Recent risk assessments concur in the conclusion that MAP contaminates raw products derived from MAP-infected animals and water runoff from MAP-infected farms, and that it may survive food manufacturing processes or cooking. The provocative discovery that MAP can produce spores [see Why so Resistant?] explains its persistence in the environment and its tenacity in the face of industrial processes designed to control food-borne bacterial pathogens. It remains to be proven what the real health consequences of MAP exposure or infection are for humans, and it will take considerable time and effort for medical science to resolve this question due, in part, to the chronic insidious nature of the diseases potentially involved and the lack of well standardized assays for MAP infection in humans.

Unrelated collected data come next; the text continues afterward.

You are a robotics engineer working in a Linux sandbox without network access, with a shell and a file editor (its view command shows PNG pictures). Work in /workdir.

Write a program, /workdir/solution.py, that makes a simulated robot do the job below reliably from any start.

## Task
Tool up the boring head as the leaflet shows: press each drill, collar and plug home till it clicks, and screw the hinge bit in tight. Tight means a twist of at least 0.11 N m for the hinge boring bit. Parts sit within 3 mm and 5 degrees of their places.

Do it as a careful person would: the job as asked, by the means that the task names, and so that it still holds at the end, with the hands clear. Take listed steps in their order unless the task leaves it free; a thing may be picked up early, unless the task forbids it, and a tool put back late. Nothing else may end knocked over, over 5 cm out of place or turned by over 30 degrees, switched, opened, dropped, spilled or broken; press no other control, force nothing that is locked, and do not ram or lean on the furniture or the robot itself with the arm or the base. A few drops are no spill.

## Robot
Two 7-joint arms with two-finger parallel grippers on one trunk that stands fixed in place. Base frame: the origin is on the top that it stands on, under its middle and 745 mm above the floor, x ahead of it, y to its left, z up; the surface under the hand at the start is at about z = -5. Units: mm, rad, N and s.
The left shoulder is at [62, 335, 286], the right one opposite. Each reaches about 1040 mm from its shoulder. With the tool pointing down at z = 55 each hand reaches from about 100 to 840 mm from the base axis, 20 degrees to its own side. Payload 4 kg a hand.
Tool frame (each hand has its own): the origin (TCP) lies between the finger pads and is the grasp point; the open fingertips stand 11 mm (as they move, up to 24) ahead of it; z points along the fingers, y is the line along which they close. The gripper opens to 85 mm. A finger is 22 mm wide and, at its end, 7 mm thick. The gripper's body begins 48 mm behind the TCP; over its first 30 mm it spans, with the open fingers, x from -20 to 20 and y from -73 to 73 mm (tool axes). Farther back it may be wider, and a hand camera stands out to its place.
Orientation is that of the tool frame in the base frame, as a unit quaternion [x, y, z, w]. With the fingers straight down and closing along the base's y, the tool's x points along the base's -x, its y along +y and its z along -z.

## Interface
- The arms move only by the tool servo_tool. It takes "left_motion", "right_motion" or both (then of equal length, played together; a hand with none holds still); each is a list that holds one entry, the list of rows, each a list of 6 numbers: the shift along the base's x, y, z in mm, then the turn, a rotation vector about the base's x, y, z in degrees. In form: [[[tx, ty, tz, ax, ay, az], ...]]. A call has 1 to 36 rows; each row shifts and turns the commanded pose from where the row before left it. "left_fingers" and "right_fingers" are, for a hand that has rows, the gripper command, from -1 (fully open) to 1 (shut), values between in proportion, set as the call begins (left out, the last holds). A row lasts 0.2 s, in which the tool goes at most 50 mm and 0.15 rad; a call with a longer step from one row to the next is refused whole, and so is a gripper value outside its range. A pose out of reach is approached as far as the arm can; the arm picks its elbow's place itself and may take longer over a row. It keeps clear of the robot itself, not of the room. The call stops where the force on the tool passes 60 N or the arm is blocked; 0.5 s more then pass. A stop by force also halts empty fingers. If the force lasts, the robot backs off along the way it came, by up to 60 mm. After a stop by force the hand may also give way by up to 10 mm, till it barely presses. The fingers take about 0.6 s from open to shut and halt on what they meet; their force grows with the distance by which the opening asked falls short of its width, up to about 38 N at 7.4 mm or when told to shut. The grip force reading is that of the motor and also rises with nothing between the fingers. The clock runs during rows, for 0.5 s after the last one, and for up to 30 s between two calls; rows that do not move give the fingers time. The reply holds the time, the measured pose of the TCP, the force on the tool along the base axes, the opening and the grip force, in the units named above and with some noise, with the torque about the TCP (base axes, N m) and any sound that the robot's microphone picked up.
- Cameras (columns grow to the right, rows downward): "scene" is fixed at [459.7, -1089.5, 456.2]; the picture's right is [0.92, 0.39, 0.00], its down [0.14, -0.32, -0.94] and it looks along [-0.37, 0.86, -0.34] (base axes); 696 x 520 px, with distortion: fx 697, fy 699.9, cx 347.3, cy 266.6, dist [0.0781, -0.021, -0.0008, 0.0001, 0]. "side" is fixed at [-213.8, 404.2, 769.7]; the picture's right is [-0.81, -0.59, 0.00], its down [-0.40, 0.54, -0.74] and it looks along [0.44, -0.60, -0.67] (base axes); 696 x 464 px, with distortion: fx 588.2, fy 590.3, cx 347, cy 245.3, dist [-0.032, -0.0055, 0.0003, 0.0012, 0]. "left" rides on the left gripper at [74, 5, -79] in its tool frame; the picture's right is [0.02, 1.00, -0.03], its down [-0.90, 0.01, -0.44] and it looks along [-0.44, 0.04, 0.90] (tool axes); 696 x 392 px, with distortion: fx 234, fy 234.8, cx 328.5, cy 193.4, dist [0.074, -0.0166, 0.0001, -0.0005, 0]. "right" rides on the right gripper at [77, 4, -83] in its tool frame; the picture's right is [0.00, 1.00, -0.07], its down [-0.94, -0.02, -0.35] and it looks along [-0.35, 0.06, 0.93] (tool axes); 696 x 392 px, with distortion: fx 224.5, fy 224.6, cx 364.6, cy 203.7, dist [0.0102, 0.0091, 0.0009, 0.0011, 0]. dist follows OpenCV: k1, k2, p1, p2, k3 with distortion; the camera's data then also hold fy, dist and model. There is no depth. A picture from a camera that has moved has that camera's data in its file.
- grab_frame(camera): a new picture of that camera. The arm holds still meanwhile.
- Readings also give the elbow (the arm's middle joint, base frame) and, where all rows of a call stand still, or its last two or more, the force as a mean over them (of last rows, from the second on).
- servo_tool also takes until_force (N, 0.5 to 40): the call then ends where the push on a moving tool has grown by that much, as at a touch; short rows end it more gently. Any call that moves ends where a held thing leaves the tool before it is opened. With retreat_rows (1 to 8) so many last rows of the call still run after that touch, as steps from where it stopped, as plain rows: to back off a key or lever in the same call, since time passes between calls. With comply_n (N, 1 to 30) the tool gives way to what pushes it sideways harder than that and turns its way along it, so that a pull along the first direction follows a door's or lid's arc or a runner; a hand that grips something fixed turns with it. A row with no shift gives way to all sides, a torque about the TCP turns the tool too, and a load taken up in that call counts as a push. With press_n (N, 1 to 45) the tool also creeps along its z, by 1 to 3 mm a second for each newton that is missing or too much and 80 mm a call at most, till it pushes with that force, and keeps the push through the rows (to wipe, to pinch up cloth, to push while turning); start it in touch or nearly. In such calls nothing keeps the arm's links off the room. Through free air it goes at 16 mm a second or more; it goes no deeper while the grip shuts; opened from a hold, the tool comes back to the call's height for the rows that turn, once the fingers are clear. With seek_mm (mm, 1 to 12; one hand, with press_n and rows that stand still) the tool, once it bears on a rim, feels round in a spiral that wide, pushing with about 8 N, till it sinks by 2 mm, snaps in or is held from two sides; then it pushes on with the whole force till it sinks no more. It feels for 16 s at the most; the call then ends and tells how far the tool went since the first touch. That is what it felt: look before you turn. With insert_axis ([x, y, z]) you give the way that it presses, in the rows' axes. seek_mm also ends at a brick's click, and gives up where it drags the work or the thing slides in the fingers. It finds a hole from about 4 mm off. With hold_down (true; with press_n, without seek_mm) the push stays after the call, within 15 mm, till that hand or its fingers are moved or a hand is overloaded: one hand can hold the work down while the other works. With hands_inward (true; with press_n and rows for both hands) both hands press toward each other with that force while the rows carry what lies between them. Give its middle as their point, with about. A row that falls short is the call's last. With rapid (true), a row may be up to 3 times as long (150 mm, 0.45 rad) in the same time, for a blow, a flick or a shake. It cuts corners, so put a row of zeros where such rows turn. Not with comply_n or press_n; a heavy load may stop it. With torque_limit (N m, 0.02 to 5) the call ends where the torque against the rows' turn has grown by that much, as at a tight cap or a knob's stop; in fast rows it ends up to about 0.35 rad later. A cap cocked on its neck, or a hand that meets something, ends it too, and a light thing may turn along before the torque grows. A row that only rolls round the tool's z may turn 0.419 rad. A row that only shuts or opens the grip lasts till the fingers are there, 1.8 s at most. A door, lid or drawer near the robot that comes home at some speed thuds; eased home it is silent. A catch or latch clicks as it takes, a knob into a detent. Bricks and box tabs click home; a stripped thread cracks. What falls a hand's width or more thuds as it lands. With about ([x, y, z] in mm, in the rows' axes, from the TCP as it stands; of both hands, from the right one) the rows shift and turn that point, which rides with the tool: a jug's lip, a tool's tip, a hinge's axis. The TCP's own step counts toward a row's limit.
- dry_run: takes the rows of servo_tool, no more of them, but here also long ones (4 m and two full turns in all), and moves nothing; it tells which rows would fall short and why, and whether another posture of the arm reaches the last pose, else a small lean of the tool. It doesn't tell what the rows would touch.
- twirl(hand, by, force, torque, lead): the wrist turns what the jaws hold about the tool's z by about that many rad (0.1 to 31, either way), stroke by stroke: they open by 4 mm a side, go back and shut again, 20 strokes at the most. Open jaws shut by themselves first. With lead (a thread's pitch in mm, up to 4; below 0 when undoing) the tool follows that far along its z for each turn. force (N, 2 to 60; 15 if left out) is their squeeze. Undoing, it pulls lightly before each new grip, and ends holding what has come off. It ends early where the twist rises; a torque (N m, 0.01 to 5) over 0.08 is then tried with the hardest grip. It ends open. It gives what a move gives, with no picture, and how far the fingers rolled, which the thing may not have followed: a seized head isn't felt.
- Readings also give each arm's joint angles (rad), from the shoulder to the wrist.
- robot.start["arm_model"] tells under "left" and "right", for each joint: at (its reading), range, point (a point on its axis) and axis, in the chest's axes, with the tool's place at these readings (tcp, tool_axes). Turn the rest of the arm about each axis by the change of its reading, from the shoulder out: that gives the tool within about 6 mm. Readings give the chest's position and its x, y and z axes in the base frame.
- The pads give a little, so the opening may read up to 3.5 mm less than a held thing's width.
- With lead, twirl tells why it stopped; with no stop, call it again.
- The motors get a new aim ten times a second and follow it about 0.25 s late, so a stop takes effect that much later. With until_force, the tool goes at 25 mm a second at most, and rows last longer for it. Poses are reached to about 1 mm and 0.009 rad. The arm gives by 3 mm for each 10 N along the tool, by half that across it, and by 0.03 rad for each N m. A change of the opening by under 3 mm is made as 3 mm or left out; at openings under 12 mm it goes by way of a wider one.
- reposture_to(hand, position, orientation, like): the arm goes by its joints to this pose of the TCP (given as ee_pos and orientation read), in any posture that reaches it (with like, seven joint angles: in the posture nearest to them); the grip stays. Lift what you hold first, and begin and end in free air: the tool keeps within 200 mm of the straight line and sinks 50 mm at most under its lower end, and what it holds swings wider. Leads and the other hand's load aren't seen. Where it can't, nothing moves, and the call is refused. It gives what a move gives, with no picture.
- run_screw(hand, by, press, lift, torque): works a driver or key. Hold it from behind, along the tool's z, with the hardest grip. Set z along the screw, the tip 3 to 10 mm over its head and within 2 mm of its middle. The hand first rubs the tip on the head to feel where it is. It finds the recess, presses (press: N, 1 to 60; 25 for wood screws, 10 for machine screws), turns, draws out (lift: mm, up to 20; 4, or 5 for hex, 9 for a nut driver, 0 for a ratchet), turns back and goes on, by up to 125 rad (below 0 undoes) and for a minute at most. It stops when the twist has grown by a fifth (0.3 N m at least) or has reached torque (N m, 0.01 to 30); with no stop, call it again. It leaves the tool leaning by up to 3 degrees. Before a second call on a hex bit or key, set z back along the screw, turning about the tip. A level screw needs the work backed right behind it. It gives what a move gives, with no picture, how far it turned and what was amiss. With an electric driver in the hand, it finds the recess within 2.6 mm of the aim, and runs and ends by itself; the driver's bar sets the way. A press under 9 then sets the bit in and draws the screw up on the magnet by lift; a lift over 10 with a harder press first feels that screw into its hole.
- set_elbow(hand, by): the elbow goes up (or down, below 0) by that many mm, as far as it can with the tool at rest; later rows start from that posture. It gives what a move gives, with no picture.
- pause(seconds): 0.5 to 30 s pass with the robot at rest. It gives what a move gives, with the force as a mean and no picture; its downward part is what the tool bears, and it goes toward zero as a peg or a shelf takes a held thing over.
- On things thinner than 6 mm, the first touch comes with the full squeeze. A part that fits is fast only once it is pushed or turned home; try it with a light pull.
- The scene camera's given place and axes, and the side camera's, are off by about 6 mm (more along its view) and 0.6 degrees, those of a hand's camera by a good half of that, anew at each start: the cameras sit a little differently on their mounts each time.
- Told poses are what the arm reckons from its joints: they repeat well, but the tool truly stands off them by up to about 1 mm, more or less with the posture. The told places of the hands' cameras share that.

Given the weight of evidence and the severity and magnitude of potential human health problems, the precautionary principle suggests that it is time to take actions to limit “as low as reasonably achievable” human exposure to MAP. All evidence suggests that the farm is the critical control point. Paratuberculosis control on farms serves to improve animal health and welfare, improve farm profitability, and lower MAP numbers in raw food products thereby lessening the likelihood and level of human exposure to MAP whether in dairy products, meat or domestic water supplies. With the rapid globalization of food production and trade, the challenge of MAP control for both animal health and consumer confidence in the safety of their food is international.